An initial success was achieved when medicinal chemists set out in search of the ideal SSRI with the chemical synthesis of zimelidine (figure 1) from the antihistamine drug brompheniramine, which exhibited selective inhibition of 5-HT re-uptake with minimal inhibition of norepinephrine (NE) re-uptake. Most importantly, zimelidine did not come with the adverse effect profile as the TCAs and therefore it became the template for the second generation SSRIs. Zimelidine was the first SSRI to be marketed, but several cases of Guillain–Barré syndrome were associated with the use of the drug which led to withdrawal from the market in 1983. Subsequently, several non-tricyclic SSRIs were discovered and marketed.

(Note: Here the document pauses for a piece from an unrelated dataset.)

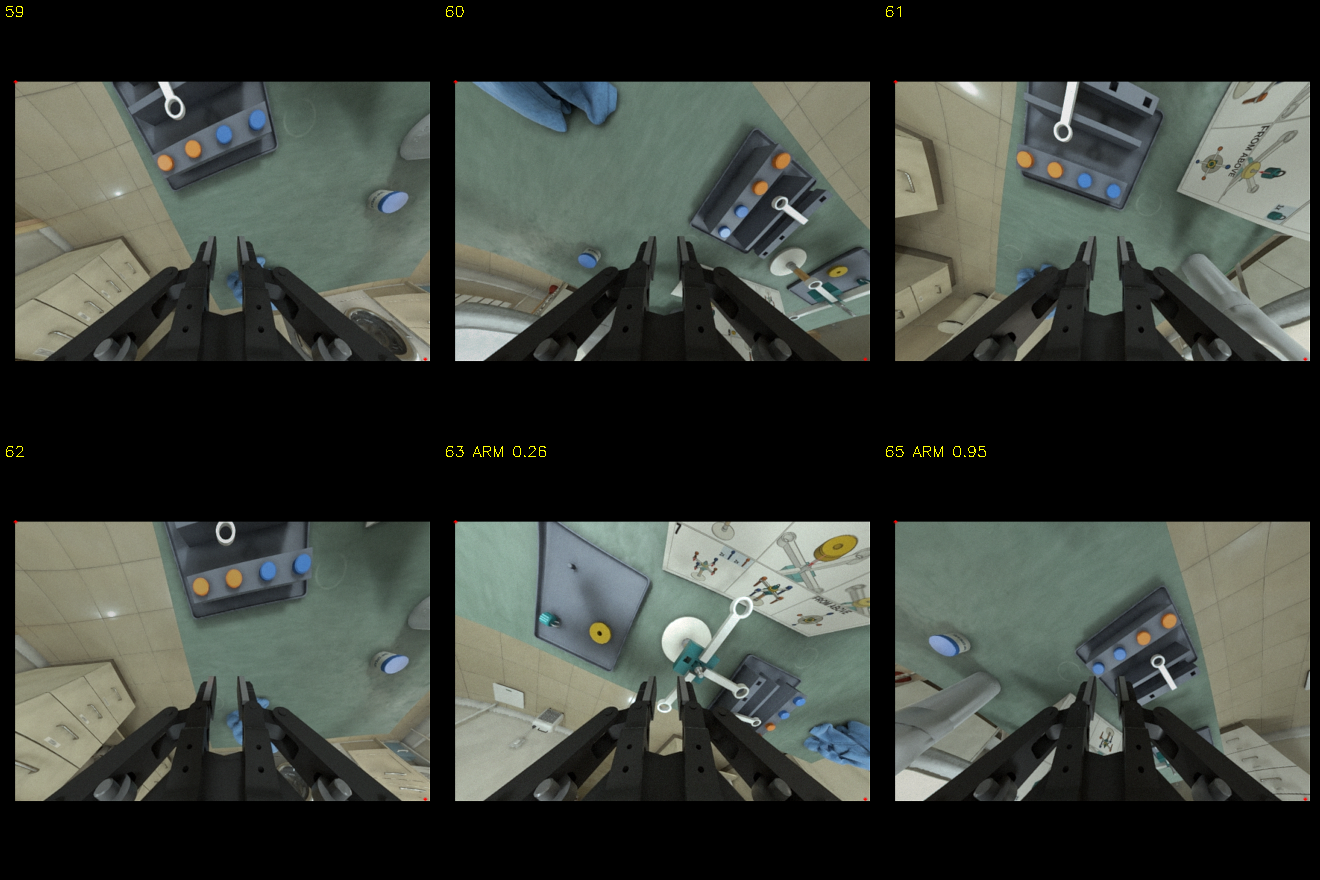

Fluoxetine, which was FDA approved in 1987, is usually thought to be the first SSRI to be marketed. The work which eventually led to the discovery of fluoxetine began at Eli Lilly and Company in 1970 as a collaboration between Bryan Molloy and Ray Fuller. It was known at that time that the antihistamine diphenhydramine showed some antidepressant-like properties. 3-Phenoxy-3-phenylpropylamine, a compound structurally similar to diphenhydramine, was taken as a starting point. Molloy and fellow Eli Lilly chemist Klaus Schmiegel synthesized a series of dozens of its derivatives. Hoping to find a derivative inhibiting only serotonin reuptake, another Eli Lilly scientist, David T. Wong, proposed to retest the series for the in vitro reuptake of serotonin, norepinephrine and dopamine, using a technique developed by neuroscientist Solomon Snyder. This test showed the compound later named fluoxetine to be the most potent and selective inhibitor of serotonin reuptake of the series.

Introduction of fluoxetine to the market is hailed as a miracle drug for the treatment of depression because it had fewer adverse effects, simpler dosing strategies and greater margin of safety when overdoses were consumed and thus it had better adherence, compared to the older antidepressants (TCAs and MAOIs). Fluoxetine paved the way for the next generation of SSRIs, serving as a prototype for them. Since then the number of drugs in the SSRI class has become bigger and there are now six (fluoxetine, paroxetine, citalopram, escitalopram, sertraline, and fluvoxamine), as demonstrated in table 1.